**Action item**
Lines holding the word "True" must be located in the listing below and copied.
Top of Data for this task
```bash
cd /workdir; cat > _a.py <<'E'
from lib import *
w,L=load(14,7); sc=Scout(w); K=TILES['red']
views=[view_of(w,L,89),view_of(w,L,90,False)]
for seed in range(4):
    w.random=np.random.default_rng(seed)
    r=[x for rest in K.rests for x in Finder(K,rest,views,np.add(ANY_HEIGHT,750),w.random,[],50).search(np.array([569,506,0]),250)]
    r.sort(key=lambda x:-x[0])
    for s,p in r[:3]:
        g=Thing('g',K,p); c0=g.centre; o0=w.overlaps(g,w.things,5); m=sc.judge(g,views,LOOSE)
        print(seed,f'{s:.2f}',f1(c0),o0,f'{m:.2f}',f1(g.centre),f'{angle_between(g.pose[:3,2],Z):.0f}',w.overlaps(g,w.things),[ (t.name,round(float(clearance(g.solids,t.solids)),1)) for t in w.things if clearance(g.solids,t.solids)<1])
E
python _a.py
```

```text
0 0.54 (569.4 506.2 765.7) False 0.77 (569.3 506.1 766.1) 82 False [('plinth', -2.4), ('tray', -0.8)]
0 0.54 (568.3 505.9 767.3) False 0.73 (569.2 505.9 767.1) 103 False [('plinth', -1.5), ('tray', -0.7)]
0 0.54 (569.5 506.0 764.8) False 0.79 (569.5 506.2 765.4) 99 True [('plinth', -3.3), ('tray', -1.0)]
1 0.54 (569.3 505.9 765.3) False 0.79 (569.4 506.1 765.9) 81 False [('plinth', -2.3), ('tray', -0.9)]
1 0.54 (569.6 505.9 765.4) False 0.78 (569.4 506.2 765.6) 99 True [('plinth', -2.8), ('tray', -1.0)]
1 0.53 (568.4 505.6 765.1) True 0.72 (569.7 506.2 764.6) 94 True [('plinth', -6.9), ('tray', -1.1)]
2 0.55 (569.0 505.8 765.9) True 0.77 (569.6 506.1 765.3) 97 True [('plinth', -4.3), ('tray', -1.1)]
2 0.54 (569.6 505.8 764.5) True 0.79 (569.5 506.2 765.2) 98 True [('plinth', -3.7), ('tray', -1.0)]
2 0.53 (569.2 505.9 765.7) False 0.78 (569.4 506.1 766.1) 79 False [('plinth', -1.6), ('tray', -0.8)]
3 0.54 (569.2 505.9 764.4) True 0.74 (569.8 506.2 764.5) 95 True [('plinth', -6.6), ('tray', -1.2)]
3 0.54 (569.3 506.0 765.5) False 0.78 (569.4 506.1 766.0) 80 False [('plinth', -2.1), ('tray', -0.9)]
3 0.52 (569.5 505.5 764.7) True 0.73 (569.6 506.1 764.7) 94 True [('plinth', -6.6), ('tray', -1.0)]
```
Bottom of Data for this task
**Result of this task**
0 0.54 (569.5 506.0 764.8) False 0.79 (569.5 506.2 765.4) 99 True [('plinth', -3.3), ('tray', -1.0)]
1 0.54 (569.6 505.9 765.4) False 0.78 (569.4 506.2 765.6) 99 True [('plinth', -2.8), ('tray', -1.0)]
1 0.53 (568.4 505.6 765.1) True 0.72 (569.7 506.2 764.6) 94 True [('plinth', -6.9), ('tray', -1.1)]
2 0.55 (569.0 505.8 765.9) True 0.77 (569.6 506.1 765.3) 97 True [('plinth', -4.3), ('tray', -1.1)]
2 0.54 (569.6 505.8 764.5) True 0.79 (569.5 506.2 765.2) 98 True [('plinth', -3.7), ('tray', -1.0)]
3 0.54 (569.2 505.9 764.4) True 0.74 (569.8 506.2 764.5) 95 True [('plinth', -6.6), ('tray', -1.2)]
3 0.52 (569.5 505.5 764.7) True 0.73 (569.6 506.1 764.7) 94 True [('plinth', -6.6), ('tray', -1.0)]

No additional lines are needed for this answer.